Exactly. The Moon is always being lit by the Sun. We just see different amounts of that lit side depending on where the Moon is in its orbit around us. At 47 percent, we're past the halfway point but not yet at full.

Inventor

Why does the cycle take 29.5 days instead of a round number?

Model

Because the Moon orbits Earth while Earth orbits the Sun. The Moon completes one orbit around Earth in about 27.3 days, but Earth has moved during that time. So the Moon has to travel a bit further to return to the same position relative to the Sun and Earth. That extra distance adds about two days.

Inventor

Are those intermediate phases—the gibbous and quarter moons—just names, or do they matter?

Model

They matter to anyone paying attention. They're real positions in the orbit, and they look distinctly different in the sky. A quarter moon looks like a half-circle. A gibbous moon looks almost full but with a visible flat edge.
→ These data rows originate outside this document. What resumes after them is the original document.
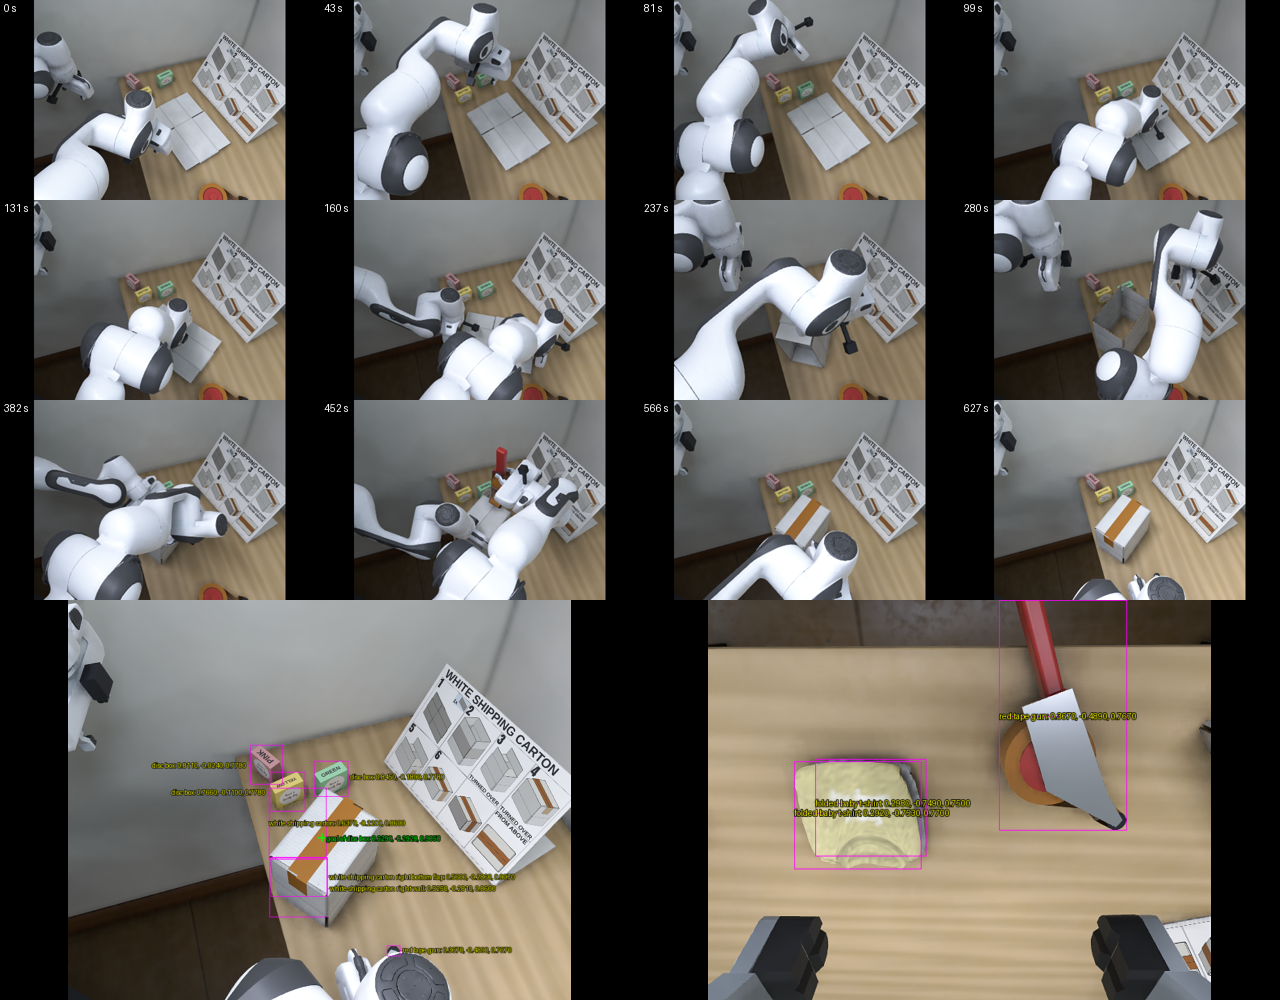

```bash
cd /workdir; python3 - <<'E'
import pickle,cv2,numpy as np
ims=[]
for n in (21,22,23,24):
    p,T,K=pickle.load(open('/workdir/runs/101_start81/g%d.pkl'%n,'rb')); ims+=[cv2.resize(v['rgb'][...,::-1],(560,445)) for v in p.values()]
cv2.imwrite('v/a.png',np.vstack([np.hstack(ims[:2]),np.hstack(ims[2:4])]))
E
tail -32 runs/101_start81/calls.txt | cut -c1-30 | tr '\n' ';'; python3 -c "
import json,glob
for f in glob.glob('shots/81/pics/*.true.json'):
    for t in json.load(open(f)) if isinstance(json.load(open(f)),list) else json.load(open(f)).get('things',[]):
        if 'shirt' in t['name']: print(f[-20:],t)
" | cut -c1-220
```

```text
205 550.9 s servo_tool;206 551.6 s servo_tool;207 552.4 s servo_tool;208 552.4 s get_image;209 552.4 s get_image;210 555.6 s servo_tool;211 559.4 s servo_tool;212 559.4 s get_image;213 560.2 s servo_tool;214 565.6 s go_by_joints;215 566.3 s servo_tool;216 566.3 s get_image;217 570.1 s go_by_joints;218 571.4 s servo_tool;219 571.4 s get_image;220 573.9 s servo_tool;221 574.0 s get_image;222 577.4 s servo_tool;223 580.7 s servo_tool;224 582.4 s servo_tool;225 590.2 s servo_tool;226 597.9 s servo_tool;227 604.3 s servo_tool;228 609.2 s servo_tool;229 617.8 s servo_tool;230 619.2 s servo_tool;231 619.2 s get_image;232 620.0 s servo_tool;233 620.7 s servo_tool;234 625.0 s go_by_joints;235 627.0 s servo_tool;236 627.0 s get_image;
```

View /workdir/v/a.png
If you're tracking the Moon over weeks, you learn to recognize them.

Inventor

Does knowing the lunar cycle change how people experience the night sky?

Model

It can. Once you understand that the Moon follows this pattern, you start to anticipate it. You know when to expect a bright night and when to expect darkness. Ancient peoples used this for navigation, for agriculture, for ritual. The cycle is written into our calendars and our language. We just don't always notice.